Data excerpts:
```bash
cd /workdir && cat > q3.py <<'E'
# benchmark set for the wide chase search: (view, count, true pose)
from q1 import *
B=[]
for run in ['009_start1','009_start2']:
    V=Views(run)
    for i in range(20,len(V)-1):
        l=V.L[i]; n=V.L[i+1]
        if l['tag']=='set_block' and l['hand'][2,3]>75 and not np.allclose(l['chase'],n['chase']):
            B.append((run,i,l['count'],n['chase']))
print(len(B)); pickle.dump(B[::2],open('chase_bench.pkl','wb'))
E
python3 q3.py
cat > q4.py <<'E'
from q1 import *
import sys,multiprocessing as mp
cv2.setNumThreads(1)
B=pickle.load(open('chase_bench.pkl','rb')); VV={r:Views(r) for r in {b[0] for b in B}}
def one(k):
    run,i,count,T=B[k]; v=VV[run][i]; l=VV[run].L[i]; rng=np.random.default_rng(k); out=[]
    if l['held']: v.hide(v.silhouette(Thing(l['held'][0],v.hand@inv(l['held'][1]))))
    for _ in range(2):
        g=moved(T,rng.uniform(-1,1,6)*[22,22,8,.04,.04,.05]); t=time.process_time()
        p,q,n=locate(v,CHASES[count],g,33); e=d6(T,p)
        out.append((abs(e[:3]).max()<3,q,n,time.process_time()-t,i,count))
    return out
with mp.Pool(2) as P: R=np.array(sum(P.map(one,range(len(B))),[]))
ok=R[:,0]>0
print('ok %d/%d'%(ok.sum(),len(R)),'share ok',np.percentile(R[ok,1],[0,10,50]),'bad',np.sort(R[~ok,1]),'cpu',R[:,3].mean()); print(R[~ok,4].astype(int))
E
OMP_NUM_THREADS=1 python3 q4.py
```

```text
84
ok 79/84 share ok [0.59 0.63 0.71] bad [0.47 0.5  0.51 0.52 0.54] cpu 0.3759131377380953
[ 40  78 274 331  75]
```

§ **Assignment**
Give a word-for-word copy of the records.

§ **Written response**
```bash
cd /workdir && cat > q3.py <<'E'
# benchmark set for the wide chase search: (view, count, true pose)
from q1 import *
B=[]
for run in ['009_start1','009_start2']:
    V=Views(run)
    for i in range(20,len(V)-1):
        l=V.L[i]; n=V.L[i+1]
        if l['tag']=='set_block' and l['hand'][2,3]>75 and not np.allclose(l['chase'],n['chase']):
            B.append((run,i,l['count'],n['chase']))
print(len(B)); pickle.dump(B[::2],open('chase_bench.pkl','wb'))
E
python3 q3.py
cat > q4.py <<'E'
from q1 import *
import sys,multiprocessing as mp
cv2.setNumThreads(1)
B=pickle.load(open('chase_bench.pkl','rb')); VV={r:Views(r) for r in {b[0] for b in B}}
def one(k):
    run,i,count,T=B[k]; v=VV[run][i]; l=VV[run].L[i]; rng=np.random.default_rng(k); out=[]
    if l['held']: v.hide(v.silhouette(Thing(l['held'][0],v.hand@inv(l['held'][1]))))
    for _ in range(2):
        g=moved(T,rng.uniform(-1,1,6)*[22,22,8,.04,.04,.05]); t=time.process_time()
        p,q,n=locate(v,CHASES[count],g,33); e=d6(T,p)
        out.append((abs(e[:3]).max()<3,q,n,time.process_time()-t,i,count))
    return out
with mp.Pool(2) as P: R=np.array(sum(P.map(one,range(len(B))),[]))
ok=R[:,0]>0
print('ok %d/%d'%(ok.sum(),len(R)),'share ok',np.percentile(R[ok,1],[0,10,50]),'bad',np.sort(R[~ok,1]),'cpu',R[:,3].mean()); print(R[~ok,4].astype(int))
E
OMP_NUM_THREADS=1 python3 q4.py
```

```text
84
ok 79/84 share ok [0.59 0.63 0.71] bad [0.47 0.5  0.51 0.52 0.54] cpu 0.3759131377380953
[ 40  78 274 331  75]
```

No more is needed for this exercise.